That change was merely to the documentation.  The code didn't change.
As far as I know, Bison has never generated a declaration for yyerror.
This was not documented clearly until recently, since it wasn't much
of an issue for K&R C or for C89, which do not require functions to be
declared.  However, it is an issue for C99 and for C++.

Is your program portable to Berkeley yacc?  If so, then I'm puzzled,
since byacc doesn't declare yyerror either.

Which yacc were you using (i.e., which yacc generated a parser that
declared yyerror)?

I gather that your yacc used something along the lines of Solaris 9
yacc, since you mentioned YYCONST in your email.  Did your yacc also
declare yylex and yyparse?  (Solaris 9 yacc does, usingly
quite-complicated rules.)  Does your code rely on these declarations?

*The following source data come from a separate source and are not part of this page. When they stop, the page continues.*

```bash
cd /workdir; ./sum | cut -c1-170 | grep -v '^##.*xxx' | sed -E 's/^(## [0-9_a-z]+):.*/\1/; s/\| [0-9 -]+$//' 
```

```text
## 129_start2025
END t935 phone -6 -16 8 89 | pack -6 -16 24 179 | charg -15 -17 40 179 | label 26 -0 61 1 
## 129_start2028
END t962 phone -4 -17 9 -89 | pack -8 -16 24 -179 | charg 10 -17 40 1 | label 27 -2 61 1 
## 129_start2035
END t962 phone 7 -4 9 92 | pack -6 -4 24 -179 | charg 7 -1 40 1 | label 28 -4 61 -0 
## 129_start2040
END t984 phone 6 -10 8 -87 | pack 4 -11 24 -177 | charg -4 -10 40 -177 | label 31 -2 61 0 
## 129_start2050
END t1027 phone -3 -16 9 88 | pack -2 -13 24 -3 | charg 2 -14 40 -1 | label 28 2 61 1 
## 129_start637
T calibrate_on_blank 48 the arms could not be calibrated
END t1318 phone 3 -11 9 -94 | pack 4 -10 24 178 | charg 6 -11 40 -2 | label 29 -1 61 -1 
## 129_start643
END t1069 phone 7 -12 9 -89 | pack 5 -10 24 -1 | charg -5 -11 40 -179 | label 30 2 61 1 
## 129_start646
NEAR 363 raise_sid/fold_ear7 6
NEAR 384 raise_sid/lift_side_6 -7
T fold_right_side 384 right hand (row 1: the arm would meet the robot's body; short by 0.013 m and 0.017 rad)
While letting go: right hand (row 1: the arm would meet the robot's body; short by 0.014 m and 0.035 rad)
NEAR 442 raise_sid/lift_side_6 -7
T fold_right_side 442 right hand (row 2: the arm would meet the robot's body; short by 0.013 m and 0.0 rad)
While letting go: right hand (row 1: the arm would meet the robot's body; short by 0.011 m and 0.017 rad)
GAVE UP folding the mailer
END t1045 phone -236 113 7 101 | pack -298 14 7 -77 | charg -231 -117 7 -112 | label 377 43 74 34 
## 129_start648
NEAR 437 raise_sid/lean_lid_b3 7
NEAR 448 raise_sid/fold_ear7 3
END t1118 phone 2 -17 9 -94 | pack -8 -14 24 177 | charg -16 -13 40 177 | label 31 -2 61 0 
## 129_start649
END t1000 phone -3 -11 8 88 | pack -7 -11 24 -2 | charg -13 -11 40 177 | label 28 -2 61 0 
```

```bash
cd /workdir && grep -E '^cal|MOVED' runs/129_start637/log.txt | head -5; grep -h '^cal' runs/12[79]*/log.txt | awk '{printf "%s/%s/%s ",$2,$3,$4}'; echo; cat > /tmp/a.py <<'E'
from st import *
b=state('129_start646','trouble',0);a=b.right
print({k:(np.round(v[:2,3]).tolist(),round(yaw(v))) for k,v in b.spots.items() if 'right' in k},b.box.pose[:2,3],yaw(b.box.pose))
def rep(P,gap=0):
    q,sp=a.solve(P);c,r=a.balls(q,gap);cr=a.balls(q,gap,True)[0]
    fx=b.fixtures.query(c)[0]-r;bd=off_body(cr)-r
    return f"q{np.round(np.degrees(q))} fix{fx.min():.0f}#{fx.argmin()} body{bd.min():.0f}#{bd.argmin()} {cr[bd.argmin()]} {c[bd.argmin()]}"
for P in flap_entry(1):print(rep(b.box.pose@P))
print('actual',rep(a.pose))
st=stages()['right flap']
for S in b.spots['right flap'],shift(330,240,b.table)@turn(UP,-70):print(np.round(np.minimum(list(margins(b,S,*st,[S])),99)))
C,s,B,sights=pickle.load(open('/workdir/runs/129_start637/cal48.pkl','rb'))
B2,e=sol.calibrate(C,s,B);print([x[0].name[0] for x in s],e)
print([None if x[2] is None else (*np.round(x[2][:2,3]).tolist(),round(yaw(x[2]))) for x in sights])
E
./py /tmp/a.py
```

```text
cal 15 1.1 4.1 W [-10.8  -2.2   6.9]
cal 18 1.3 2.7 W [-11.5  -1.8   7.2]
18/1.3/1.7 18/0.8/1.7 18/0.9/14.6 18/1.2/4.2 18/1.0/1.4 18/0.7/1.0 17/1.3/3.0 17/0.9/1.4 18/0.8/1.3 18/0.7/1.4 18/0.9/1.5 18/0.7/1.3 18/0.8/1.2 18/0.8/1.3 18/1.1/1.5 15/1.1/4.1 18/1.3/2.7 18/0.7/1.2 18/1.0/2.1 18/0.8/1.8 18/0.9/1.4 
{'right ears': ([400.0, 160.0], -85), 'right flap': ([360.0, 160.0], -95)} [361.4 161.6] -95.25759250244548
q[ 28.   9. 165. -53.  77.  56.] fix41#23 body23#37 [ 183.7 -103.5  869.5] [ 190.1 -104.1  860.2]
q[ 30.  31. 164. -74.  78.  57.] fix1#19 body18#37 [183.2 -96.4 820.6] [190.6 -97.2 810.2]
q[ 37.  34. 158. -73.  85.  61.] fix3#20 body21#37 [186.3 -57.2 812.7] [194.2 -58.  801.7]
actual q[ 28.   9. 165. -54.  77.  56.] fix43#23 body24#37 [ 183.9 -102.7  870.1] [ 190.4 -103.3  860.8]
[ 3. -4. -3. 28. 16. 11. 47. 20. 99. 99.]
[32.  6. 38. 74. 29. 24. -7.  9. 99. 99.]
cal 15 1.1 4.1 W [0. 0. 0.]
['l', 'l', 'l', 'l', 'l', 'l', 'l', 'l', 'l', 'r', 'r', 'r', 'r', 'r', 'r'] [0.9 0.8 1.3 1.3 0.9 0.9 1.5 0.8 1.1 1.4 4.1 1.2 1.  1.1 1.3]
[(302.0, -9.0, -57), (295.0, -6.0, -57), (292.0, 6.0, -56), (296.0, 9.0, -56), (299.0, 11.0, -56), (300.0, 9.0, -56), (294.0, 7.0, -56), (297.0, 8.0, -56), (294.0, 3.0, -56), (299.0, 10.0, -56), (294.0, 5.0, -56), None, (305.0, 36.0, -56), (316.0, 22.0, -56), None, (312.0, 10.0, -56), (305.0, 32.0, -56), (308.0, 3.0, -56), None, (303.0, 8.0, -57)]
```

Solaris 9 yacc declares yyerror, using some fairly complicated code
that boils down to this:

        #ifdef __STDC__
        # define YYCONST const
        # define YYCONST

        #if defined __cplusplus && ! defined yyerror
        # ifdef __EXTERN_C__
           extern "C" {
            void yyerror (YYCONST char *);
        # else
           void yyerror (YYCONST char *);
        # endif

Bison avoids this jumble by making the declaration of yyerror the
user's responsibility.  Why does YYCONST depend on __STDC__ and not
__cplusplus?  What is the role of __EXTERN_C__?  Why is yyerror
declared for __cplusplus and not for __STDC__?  It all seems a bit
strange to me.

> I don't see why that should be necessary since bison itself
> generates calls to it, and thus should provide a suitable prototype.

One cannot deduce a prototype from the calls.  For example, some
people prefer yyerror to take char *, while others prefer char const
*.  Some people prefer yyerror to return int, while others prefer it
to return void.  All of these choices work with the code that Bison
generates, but they could well lead to incompatible prototypes if
Bison declared yyerror itself.  That is why it has always been the
user's responsibility to declare yyerror.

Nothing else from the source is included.